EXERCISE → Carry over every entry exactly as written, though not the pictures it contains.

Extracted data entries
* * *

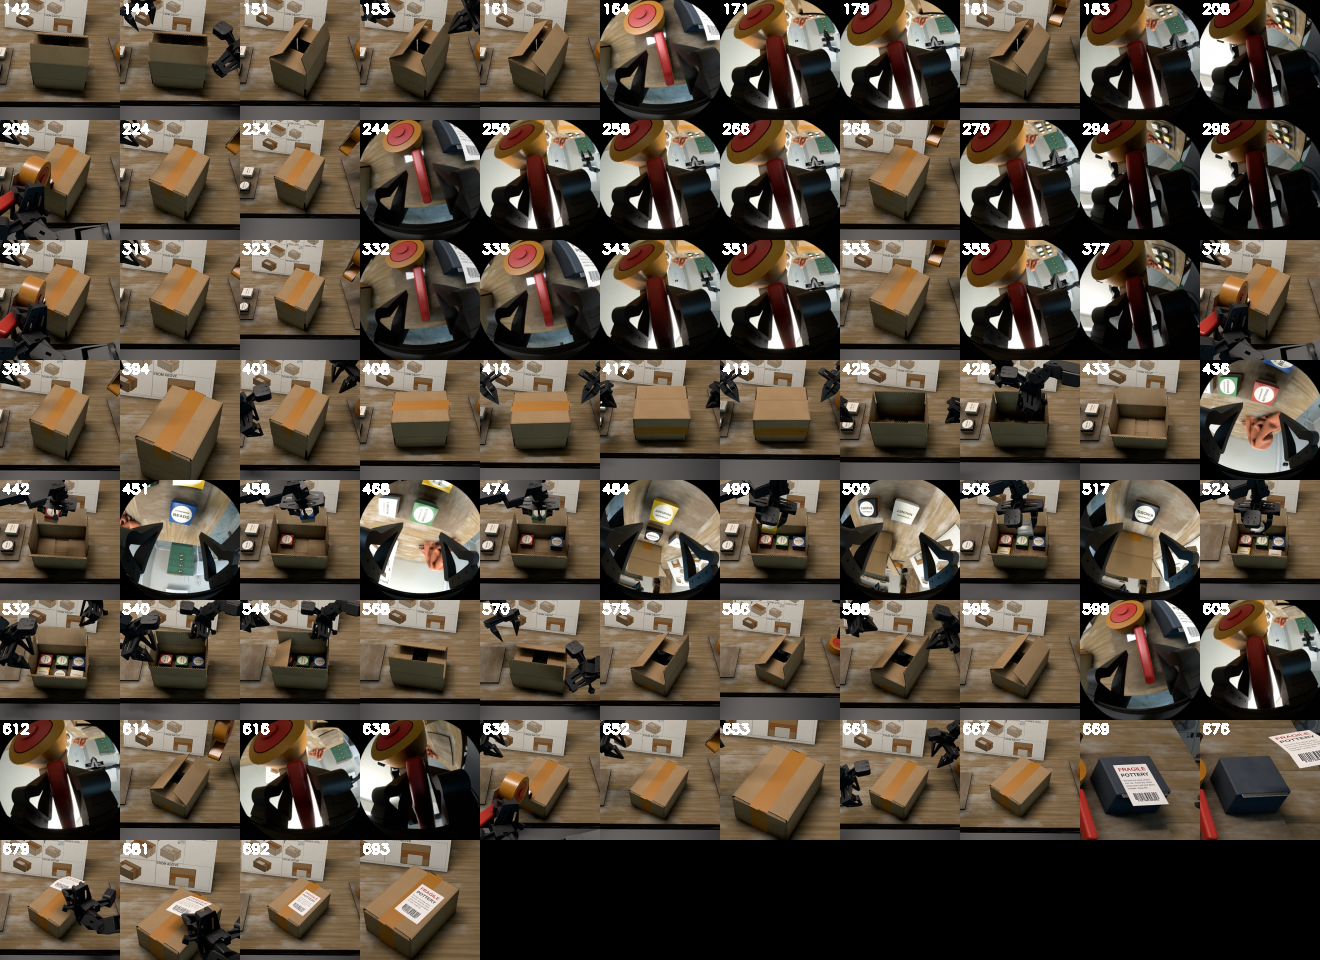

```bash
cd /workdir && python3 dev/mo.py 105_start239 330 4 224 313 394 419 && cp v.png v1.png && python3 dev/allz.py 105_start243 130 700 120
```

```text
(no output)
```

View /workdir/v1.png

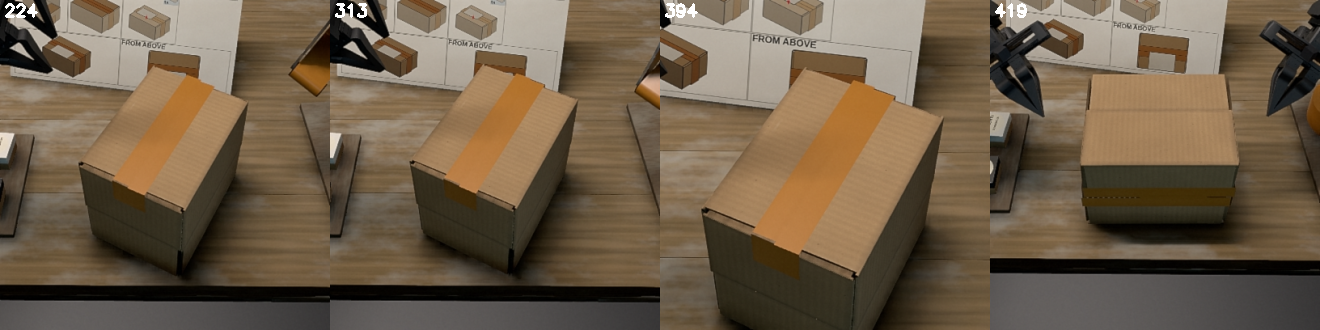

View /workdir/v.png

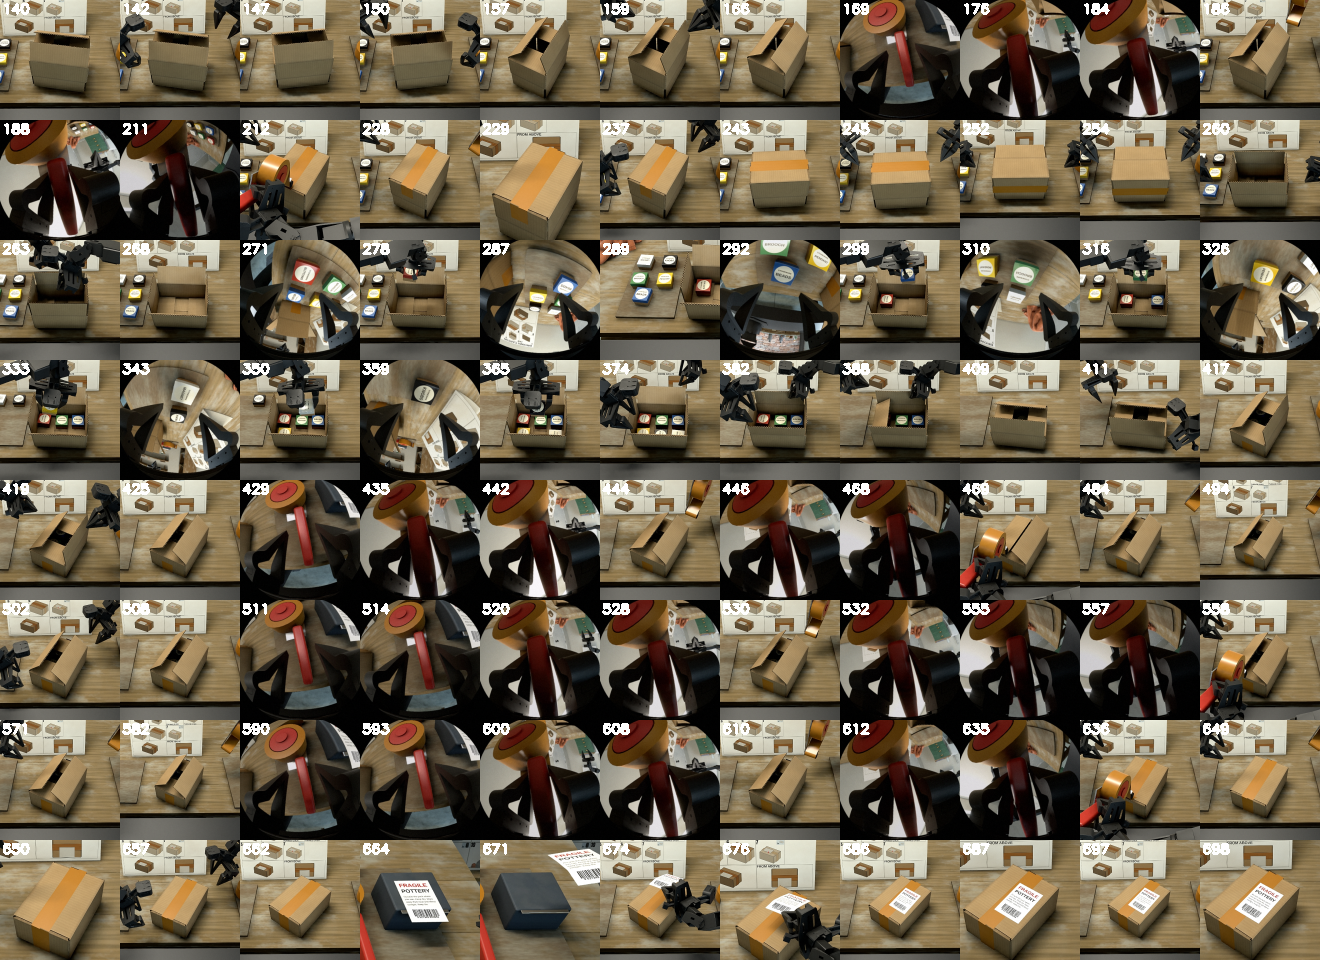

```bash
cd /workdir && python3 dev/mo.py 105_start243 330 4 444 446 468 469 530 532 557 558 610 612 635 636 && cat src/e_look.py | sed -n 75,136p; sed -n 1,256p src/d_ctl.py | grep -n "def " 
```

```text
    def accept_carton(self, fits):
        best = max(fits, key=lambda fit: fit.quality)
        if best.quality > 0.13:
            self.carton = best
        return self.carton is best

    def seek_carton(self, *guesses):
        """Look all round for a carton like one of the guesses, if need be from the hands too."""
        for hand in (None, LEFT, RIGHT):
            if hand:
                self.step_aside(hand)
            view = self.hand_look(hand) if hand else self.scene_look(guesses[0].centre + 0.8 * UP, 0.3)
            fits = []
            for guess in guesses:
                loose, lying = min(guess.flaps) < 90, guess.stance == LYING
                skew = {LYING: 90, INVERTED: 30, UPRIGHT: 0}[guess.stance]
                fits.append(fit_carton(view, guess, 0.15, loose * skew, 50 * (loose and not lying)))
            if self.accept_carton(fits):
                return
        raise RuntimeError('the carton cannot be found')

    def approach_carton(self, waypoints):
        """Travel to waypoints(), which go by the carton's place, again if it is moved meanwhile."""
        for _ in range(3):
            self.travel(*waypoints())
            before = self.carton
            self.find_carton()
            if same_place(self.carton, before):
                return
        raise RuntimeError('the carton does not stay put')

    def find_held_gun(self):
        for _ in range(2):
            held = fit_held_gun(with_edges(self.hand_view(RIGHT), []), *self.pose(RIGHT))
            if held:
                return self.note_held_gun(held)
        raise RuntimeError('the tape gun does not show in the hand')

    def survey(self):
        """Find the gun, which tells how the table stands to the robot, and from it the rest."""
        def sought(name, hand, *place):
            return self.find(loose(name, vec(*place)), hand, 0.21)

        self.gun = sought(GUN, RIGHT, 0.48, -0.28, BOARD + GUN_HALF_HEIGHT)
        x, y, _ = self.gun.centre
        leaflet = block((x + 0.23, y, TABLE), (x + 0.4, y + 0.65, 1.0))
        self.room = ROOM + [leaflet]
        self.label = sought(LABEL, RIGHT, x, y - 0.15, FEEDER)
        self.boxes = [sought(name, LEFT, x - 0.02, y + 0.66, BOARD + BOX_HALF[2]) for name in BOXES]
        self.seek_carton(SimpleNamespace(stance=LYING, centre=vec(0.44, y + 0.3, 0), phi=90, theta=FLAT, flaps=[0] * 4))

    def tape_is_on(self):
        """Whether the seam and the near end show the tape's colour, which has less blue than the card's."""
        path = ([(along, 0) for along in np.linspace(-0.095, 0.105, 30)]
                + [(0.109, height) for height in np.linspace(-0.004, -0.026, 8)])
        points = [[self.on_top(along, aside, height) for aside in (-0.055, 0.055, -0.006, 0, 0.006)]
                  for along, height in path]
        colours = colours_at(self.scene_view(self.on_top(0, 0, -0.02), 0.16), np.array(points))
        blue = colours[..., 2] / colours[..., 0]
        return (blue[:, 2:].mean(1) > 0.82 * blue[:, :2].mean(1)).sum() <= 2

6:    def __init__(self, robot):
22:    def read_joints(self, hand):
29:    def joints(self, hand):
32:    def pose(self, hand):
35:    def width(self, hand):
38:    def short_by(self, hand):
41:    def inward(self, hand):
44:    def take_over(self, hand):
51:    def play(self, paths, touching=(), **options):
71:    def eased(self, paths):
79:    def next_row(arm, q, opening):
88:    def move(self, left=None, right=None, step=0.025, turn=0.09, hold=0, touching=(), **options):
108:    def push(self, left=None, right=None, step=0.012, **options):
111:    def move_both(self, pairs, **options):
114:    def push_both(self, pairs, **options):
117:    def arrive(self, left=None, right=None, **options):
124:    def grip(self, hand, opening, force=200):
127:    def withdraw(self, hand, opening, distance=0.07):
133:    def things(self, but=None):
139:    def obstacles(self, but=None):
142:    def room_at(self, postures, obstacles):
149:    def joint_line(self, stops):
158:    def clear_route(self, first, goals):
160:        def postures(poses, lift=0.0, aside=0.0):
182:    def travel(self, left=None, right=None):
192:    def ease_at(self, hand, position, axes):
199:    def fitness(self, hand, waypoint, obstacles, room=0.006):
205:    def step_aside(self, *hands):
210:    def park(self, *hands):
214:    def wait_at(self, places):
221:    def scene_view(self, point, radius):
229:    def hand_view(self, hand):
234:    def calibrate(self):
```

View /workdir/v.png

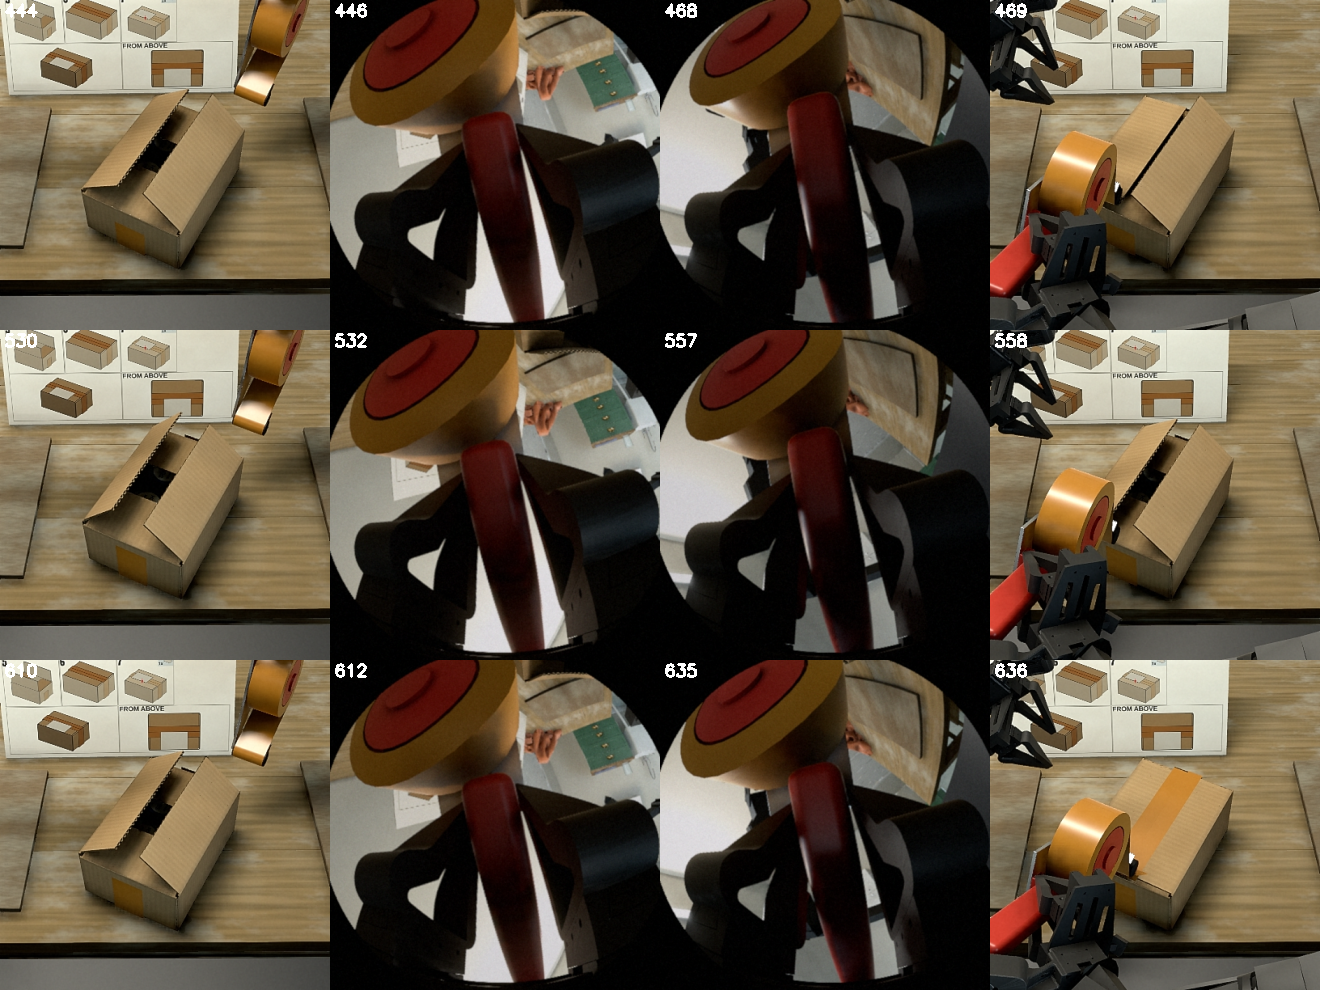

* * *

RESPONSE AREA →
```bash
cd /workdir && python3 dev/mo.py 105_start239 330 4 224 313 394 419 && cp v.png v1.png && python3 dev/allz.py 105_start243 130 700 120
```

```text
(no output)
```

View /workdir/v1.png


View /workdir/v.png


```bash
cd /workdir && python3 dev/mo.py 105_start243 330 4 444 446 468 469 530 532 557 558 610 612 635 636 && cat src/e_look.py | sed -n 75,136p; sed -n 1,256p src/d_ctl.py | grep -n "def " 
```

```text
    def accept_carton(self, fits):
        best = max(fits, key=lambda fit: fit.quality)
        if best.quality > 0.13:
            self.carton = best
        return self.carton is best

    def seek_carton(self, *guesses):
        """Look all round for a carton like one of the guesses, if need be from the hands too."""
        for hand in (None, LEFT, RIGHT):
            if hand:
                self.step_aside(hand)
            view = self.hand_look(hand) if hand else self.scene_look(guesses[0].centre + 0.8 * UP, 0.3)
            fits = []
            for guess in guesses:
                loose, lying = min(guess.flaps) < 90, guess.stance == LYING
                skew = {LYING: 90, INVERTED: 30, UPRIGHT: 0}[guess.stance]
                fits.append(fit_carton(view, guess, 0.15, loose * skew, 50 * (loose and not lying)))
            if self.accept_carton(fits):
                return
        raise RuntimeError('the carton cannot be found')

    def approach_carton(self, waypoints):
        """Travel to waypoints(), which go by the carton's place, again if it is moved meanwhile."""
        for _ in range(3):
            self.travel(*waypoints())
            before = self.carton
            self.find_carton()
            if same_place(self.carton, before):
                return
        raise RuntimeError('the carton does not stay put')

    def find_held_gun(self):
        for _ in range(2):
            held = fit_held_gun(with_edges(self.hand_view(RIGHT), []), *self.pose(RIGHT))
            if held:
                return self.note_held_gun(held)
        raise RuntimeError('the tape gun does not show in the hand')

    def survey(self):
        """Find the gun, which tells how the table stands to the robot, and from it the rest."""
        def sought(name, hand, *place):
            return self.find(loose(name, vec(*place)), hand, 0.21)

        self.gun = sought(GUN, RIGHT, 0.48, -0.28, BOARD + GUN_HALF_HEIGHT)
        x, y, _ = self.gun.centre
        leaflet = block((x + 0.23, y, TABLE), (x + 0.4, y + 0.65, 1.0))
        self.room = ROOM + [leaflet]
        self.label = sought(LABEL, RIGHT, x, y - 0.15, FEEDER)
        self.boxes = [sought(name, LEFT, x - 0.02, y + 0.66, BOARD + BOX_HALF[2]) for name in BOXES]
        self.seek_carton(SimpleNamespace(stance=LYING, centre=vec(0.44, y + 0.3, 0), phi=90, theta=FLAT, flaps=[0] * 4))

    def tape_is_on(self):
        """Whether the seam and the near end show the tape's colour, which has less blue than the card's."""
        path = ([(along, 0) for along in np.linspace(-0.095, 0.105, 30)]
                + [(0.109, height) for height in np.linspace(-0.004, -0.026, 8)])
        points = [[self.on_top(along, aside, height) for aside in (-0.055, 0.055, -0.006, 0, 0.006)]
                  for along, height in path]
        colours = colours_at(self.scene_view(self.on_top(0, 0, -0.02), 0.16), np.array(points))
        blue = colours[..., 2] / colours[..., 0]
        return (blue[:, 2:].mean(1) > 0.82 * blue[:, :2].mean(1)).sum() <= 2

6:    def __init__(self, robot):
22:    def read_joints(self, hand):
29:    def joints(self, hand):
32:    def pose(self, hand):
35:    def width(self, hand):
38:    def short_by(self, hand):
41:    def inward(self, hand):
44:    def take_over(self, hand):
51:    def play(self, paths, touching=(), **options):
71:    def eased(self, paths):
79:    def next_row(arm, q, opening):
88:    def move(self, left=None, right=None, step=0.025, turn=0.09, hold=0, touching=(), **options):
108:    def push(self, left=None, right=None, step=0.012, **options):
111:    def move_both(self, pairs, **options):
114:    def push_both(self, pairs, **options):
117:    def arrive(self, left=None, right=None, **options):
124:    def grip(self, hand, opening, force=200):
127:    def withdraw(self, hand, opening, distance=0.07):
133:    def things(self, but=None):
139:    def obstacles(self, but=None):
142:    def room_at(self, postures, obstacles):
149:    def joint_line(self, stops):
158:    def clear_route(self, first, goals):
160:        def postures(poses, lift=0.0, aside=0.0):
182:    def travel(self, left=None, right=None):
192:    def ease_at(self, hand, position, axes):
199:    def fitness(self, hand, waypoint, obstacles, room=0.006):
205:    def step_aside(self, *hands):
210:    def park(self, *hands):
214:    def wait_at(self, places):
221:    def scene_view(self, point, radius):
229:    def hand_view(self, hand):
234:    def calibrate(self):
```

View /workdir/v.png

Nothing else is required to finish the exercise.